Ferrari, primi test sulla F1 2022 a Bollate: ecco come sono andati

In attesa di vedere la Ferrari che scenderà in pista nel prossimo campionato, ci sono stati i primi test sulla monoposto. Ma non in pista.

La Ferrari in pista con Carlos Sainz Jr (foto di Peter Fox/Getty Images)
La Ferrari in pista con Carlos Sainz Jr (foto di Peter Fox/Getty Images)

Il 2022 è un anno importante per la Ferrari, che dopo stagioni deludenti punta a ritornare pienamente tra le protagoniste. La nuova vettura è in preparazione da tempo ma in queste settimane ci sono stati, in gran segreto, i primi test.

Ferrari, al via i primi test

Come ogni anno, il primo esame stagionale per le monoposto è quello dei crash test.

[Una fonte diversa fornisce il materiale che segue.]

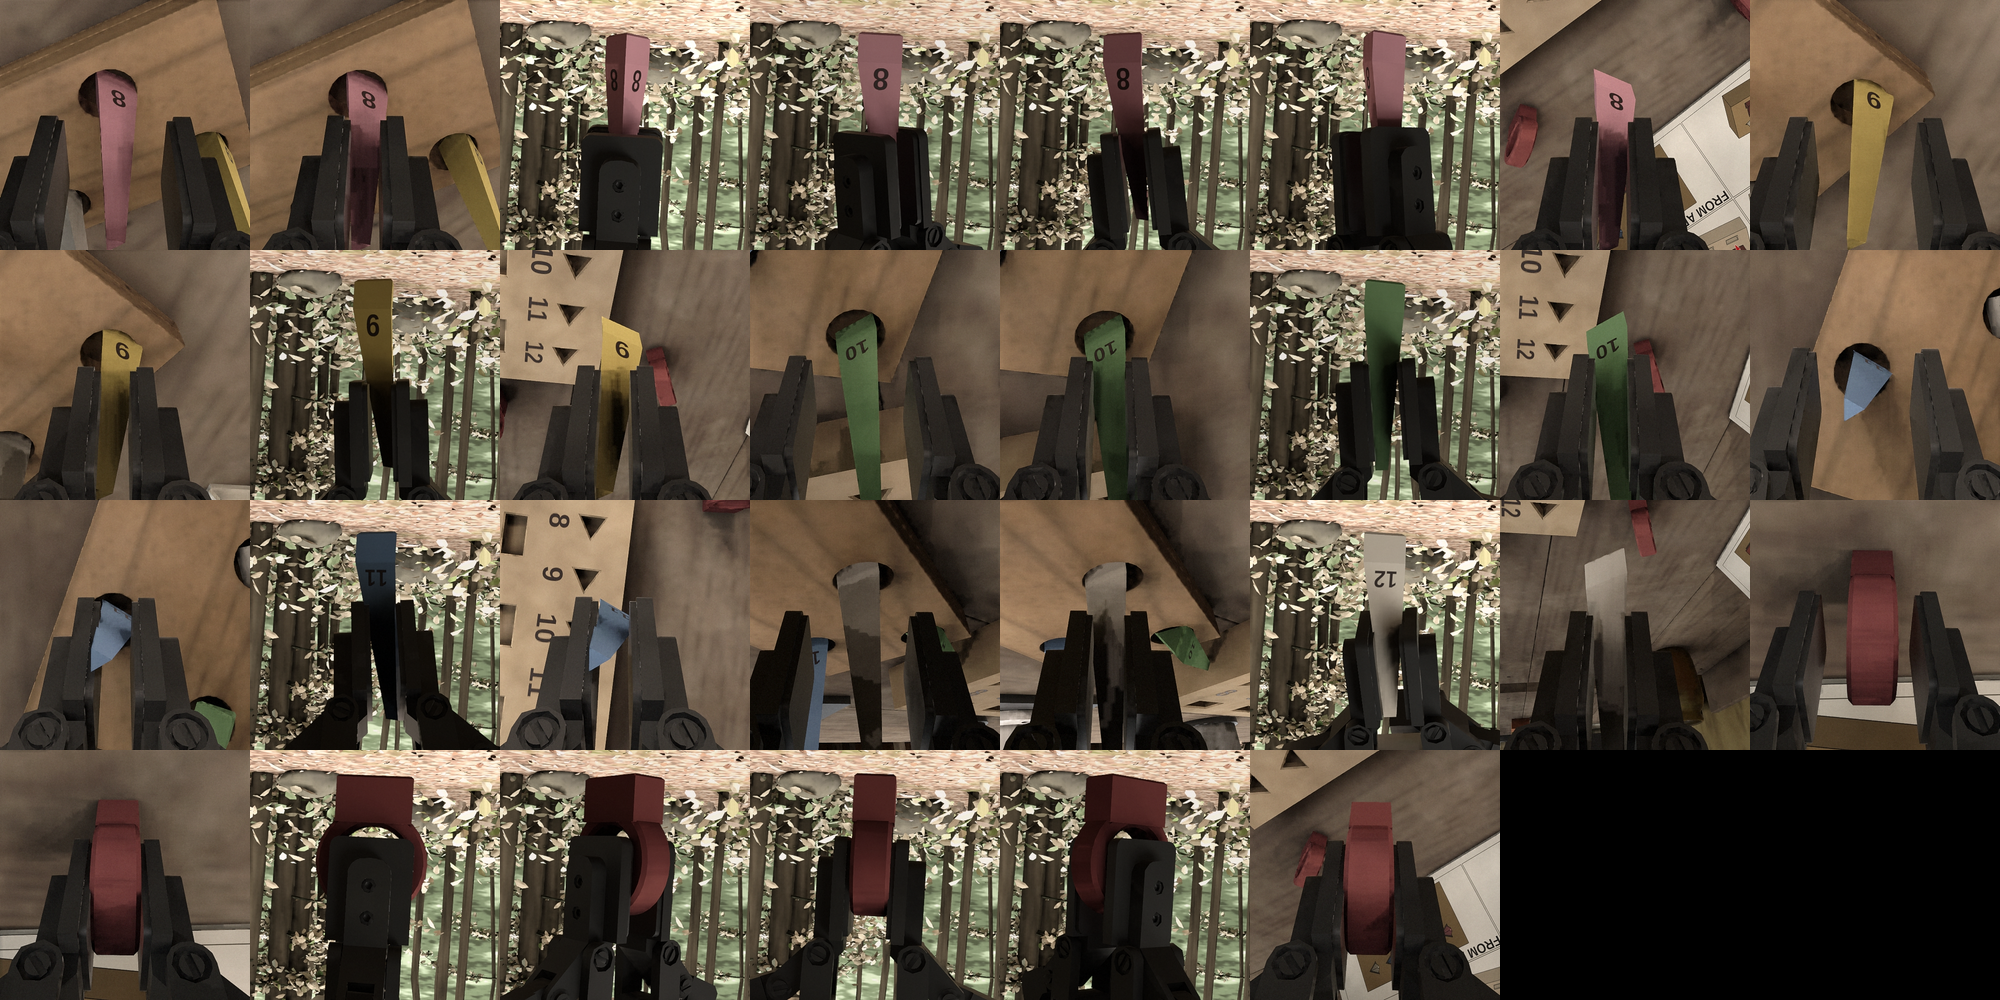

E la Ferrari li ha svolti a Bollate, per la precisione al CSI di viale Lombardia. E il primo esame del progetto 643, questa la sigla che per ora ha la nuova macchina, è andato molto bene. Il crash test ha interessato la parte anteriore del telaio che, visti i nuovi regolamenti, è stata completamente ridisegnata.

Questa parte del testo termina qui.